For many years after I had my own family, I received my yearly supply of canned or frozen sauerkraut from my mom every fall without much real appreciation for the gift I was getting. Yes, I liked it, and it was a handy quick side-dish for sausages on  the days when I forgot to take dinner out of the freezer. And when I was pregnant I once ate a whole quart of it - cold, with a fork, and straight from the jar. (What can I say about pregnant women and their cravings? -Except that maybe a whole jar of sauerkraut isn't the smartest idea.)

It isn't really until the last few years that I have truly begun to appreciate it. And last fall, under my mother's guidance, I made my first batch myself. I brought the 5-gallon pail of sauerkraut home the 8-hour drive from my parents' place and rinsed and nurtured it until the day we could have our own first taste.

I think I'm hooked.

Where has it been my whole life?



Now I enjoy finding new ways to use it.
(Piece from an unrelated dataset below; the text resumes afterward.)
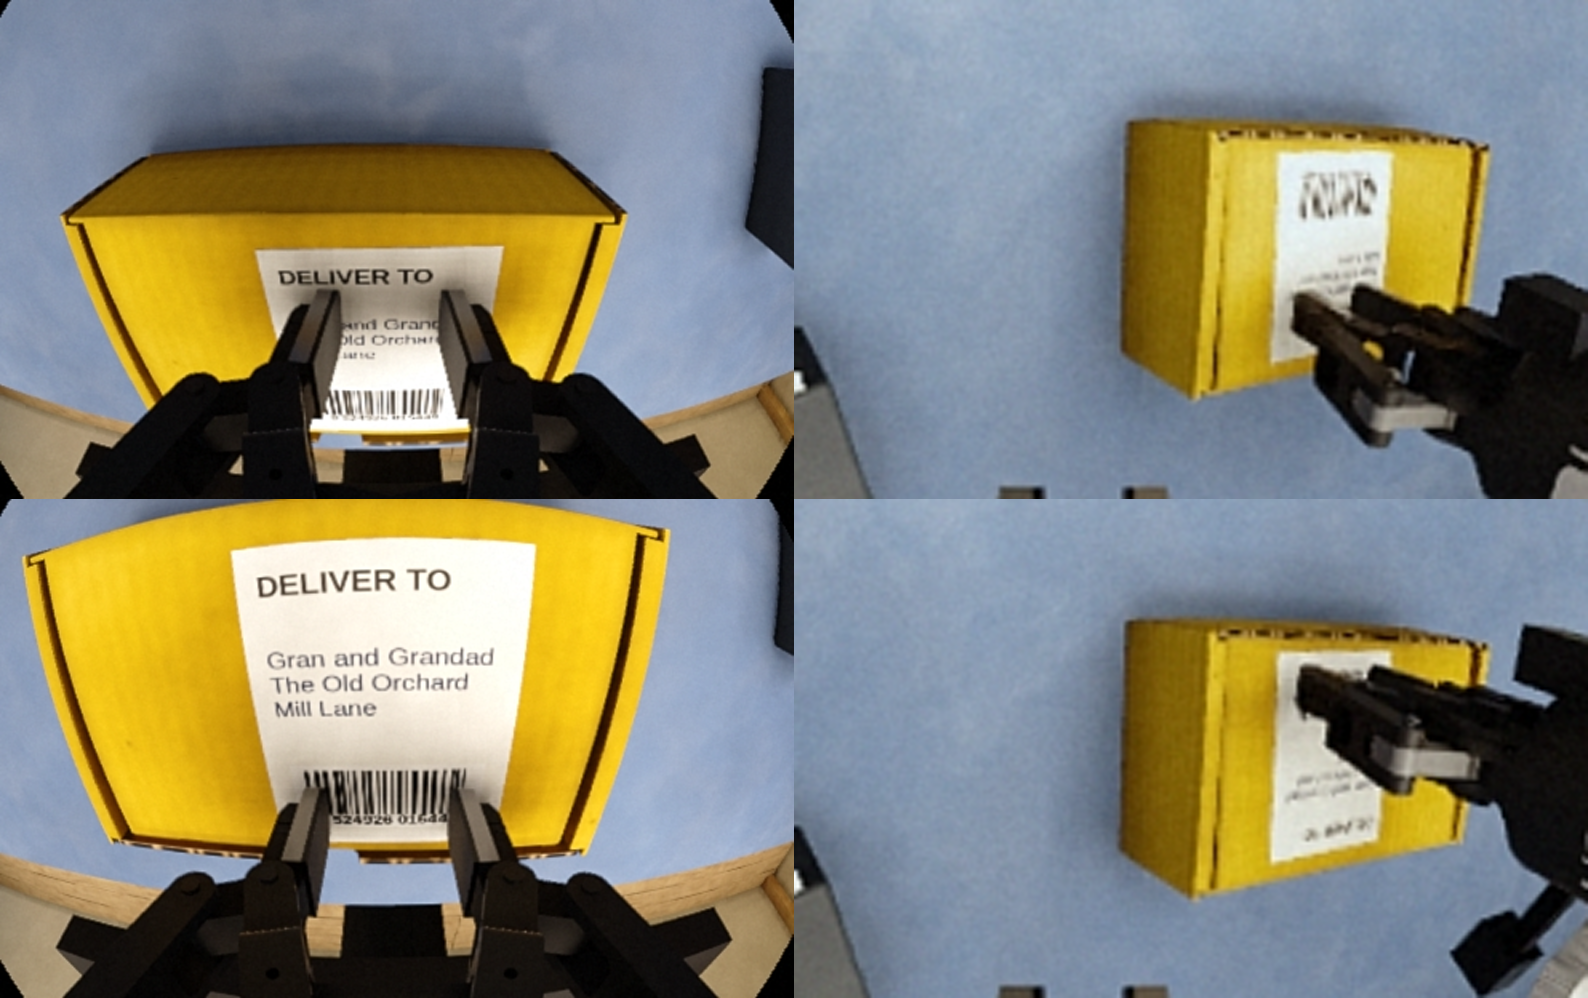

This week I had a bag of sauerkraut defrosting and I was thinking of potato salad, when the two melded in my mind and this dish was born.


It was an immediate hit.

It was even better this morning for breakfast.







Sauerkraut Potato Salad
(I love the taste of caraway seeds, having grown up with them in my mom's homemade rye or whole wheat bread, but if you don't, try using mustard seeds.)

2 lbs (1 kg) small potatoes
1 1/2 cups (325 ml) drained sauerkraut (save the juice)
2 tsp (10 ml) caraway seeds
1/4 cup (60 ml) grapeseed oil
1 tsp dijon mustard
1/2 cup (125 ml) sliced chives or green onions
1/2 tsp (2.5 ml) coarsely ground black pepper
3 Tbsp (45 ml) reserved sauerkraut juice


Steam the potatoes in a steamer basket, or steamer insert in a pot, until they are just tender.

While the potatoes are steaming, plunk the pile of sauerkraut onto a cutting board and chop it roughly so there are no long strands. (Don't go crazy and chop it too fine - just a series of slices 1/2 inch apart horizontally, then vertically). Put it into a large bowl and toss it with the grapeseed oil, dijon mustard  and caraway seeds. Leave it to sit until the potatoes are finished steaming, so the caraway seeds can soften a bit and release their flavour.

Cut the cooked, potatoes into quarters or halves, depending on their size, and gently toss them, while still hot, with the sauerkraut mixture. This allows them to absorb more of the flavour.

Sprinkle with the chives, pepper and reserved sauerkraut juice, then toss gently once more.

 Serve warm or at room temperature.
 Feeds 6 (4 if they are hungry Germans)





Throw some bratwurst on the barbeque, crack open a cold beer and summer supper is served.

                                                                          Prosit!